Os tios haviam-lhe deixado a loja em herança e, após a morte de ambos, com o intervalo de um mês, ela pusera-a à venda. Tivera de baixar o preço inicial; só os masoquistas e os idealistas se mostrariam interessados em salvar uma pequena loja de esquina falida, mas, no fim, conseguira um bom negócio. Guardara dez mil para si, dera o resto à filha, que há muito saíra de casa, e partira para Londres à procura de um emprego. Passada uma semana, encontrara-o, no Museu Dupayne, e soubera, quando Caroline Dupayne lhe mostrara a vivenda e ela avistara o Heath da janela do seu quarto, que finalmente regressara a casa.
Durante os anos difíceis e rigorosos da sua infância e, mais tarde, do seu curto casamento e do seu fracasso como mãe, o sonho de Londres persistira. Tanto na adolescência como depois, fortalecera-se até tomar a solidez das pedras da capital, o fulgor do sol sobre o rio Tamisa, a imponência das vastas avenidas brancas e o mistério dos estreitos atalhos que conduziam a pátios escondidos. A história e o mito tinham-se transformado numa casa e num nome e as pessoas imaginadas haviam-se tornado de carne e osso. Londres recebera-a de volta como uma das suas filhas e Tally não se sentira desapontada. Não nutrira uma ingénua expectativa de que passaria a estar sempre em segurança. A exposição do museu sobre o modo de vida no período entre as duas guerras revelava o que ela já sabia: Londres deixara de ser a capital que os seus pais haviam conhecido. A cidade onde eles tinham vivido era mais pacífica, num país mais afável. Pensava em Londres como um marinheiro podia pensar no mar; era o seu elemento natural, mas com um poder avassalador que ela encarava com respeito e prudência. Durante as excursões que fazia tanto a meio da semana como aos domingos, congeminara estratégias para se proteger. Guardava o pouco dinheiro de que necessitaria para o dia num porta-moedas muito velho, por baixo de um casaco comprido, no Inverno, ou de um casaco mais curto e leve, no Verão. Carregava às costas, numa mochila, a comida, o mapa dos autocarros e uma garrafa de água. Usava sapatos confortáveis e resistentes para as suas caminhadas e, se os seus planos incluíam uma visita demorada a uma galeria ou a um museu, levava consigo um banquinho de lona, leve e desdobrável.

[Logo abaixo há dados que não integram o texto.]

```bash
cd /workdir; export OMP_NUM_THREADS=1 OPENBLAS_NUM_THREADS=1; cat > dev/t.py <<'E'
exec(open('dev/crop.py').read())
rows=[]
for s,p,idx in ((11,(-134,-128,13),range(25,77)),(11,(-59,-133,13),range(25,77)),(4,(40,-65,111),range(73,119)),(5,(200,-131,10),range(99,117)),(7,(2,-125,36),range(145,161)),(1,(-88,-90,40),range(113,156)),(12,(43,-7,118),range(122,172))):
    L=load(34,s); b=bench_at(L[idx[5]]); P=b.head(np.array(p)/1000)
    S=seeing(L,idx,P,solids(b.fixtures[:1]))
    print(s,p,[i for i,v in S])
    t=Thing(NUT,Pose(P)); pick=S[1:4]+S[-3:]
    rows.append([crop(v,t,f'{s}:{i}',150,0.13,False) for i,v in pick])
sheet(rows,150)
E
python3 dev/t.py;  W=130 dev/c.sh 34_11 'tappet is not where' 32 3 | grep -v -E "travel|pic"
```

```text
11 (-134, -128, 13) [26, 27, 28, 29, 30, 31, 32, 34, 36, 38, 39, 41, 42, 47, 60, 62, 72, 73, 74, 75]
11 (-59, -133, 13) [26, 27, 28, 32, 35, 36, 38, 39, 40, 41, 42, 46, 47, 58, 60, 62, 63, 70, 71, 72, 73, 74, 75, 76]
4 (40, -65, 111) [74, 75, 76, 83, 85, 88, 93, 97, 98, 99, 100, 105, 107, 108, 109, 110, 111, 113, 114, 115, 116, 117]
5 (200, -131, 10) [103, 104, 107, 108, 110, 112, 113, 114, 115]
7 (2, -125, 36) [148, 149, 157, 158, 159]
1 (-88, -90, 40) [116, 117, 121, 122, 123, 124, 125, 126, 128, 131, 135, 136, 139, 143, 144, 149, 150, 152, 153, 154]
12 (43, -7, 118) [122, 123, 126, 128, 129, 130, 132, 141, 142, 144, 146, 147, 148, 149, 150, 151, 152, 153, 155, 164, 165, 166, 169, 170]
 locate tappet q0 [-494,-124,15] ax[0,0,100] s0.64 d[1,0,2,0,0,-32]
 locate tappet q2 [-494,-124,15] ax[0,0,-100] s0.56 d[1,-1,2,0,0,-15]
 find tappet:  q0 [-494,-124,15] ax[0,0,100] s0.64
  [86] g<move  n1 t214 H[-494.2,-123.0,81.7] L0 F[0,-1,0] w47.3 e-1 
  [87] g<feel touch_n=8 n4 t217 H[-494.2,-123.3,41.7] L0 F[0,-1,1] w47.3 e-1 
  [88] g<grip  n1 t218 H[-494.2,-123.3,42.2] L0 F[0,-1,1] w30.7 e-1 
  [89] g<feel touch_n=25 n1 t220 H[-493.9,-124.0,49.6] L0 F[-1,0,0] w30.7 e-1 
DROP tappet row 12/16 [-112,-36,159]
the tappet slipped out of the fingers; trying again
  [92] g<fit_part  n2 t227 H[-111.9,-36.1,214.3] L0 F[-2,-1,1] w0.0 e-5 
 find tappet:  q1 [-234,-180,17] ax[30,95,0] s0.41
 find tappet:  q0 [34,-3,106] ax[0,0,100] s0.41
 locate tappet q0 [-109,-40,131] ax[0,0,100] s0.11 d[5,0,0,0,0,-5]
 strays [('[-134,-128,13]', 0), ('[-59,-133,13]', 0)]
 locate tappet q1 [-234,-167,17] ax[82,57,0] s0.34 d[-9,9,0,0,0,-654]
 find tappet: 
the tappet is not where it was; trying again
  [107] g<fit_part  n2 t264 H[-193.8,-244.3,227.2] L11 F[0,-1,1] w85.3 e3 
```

Com esse equipamento, passava de um quadro ao outro, incluída num pequeno grupo que ouvia as explicações dadas por especialistas da National Gallery ou da Tate, absorvendo sofregamente as informações como se bebesse goles de vinho, inebriada com a riqueza de tudo o que lhe era oferecido.
Na maioria dos domingos, ia à igreja para apreciar, em silêncio, a música, a arquitectura e a liturgia, numa experiência mais estética do que religiosa, mas descobrindo, por outro lado, na ordem e no ritual, a satisfação de uma necessidade desconhecida. Fora educada como membro da Igreja Anglicana e os tios haviam-na enviado às aulas de doutrina da paróquia local, dadas aos domingos, de manhã e à tarde. Ia sempre sozinha. Os tios trabalhavam quinze horas por dia na sua tentativa desesperada de obter lucro da pequena loja, e os seus domingos eram marcados pela exaustão. O código moral por que se regiam era o do asseio, da respeitabilidade e da prudência. A religião era para quem tinha tempo para isso, um capricho da classe média. Agora, Tally entrava nas igrejas de Londres com a mesma curiosidade e expectativa com que entrava nos museus. Sempre acreditara para sua surpresa que Deus existia, mas duvidava que Ele se comovesse com a adoração do homem ou com as atribulações e extraordinárias extravagâncias e bizarrias do ser que criara à Sua imagem e semelhança.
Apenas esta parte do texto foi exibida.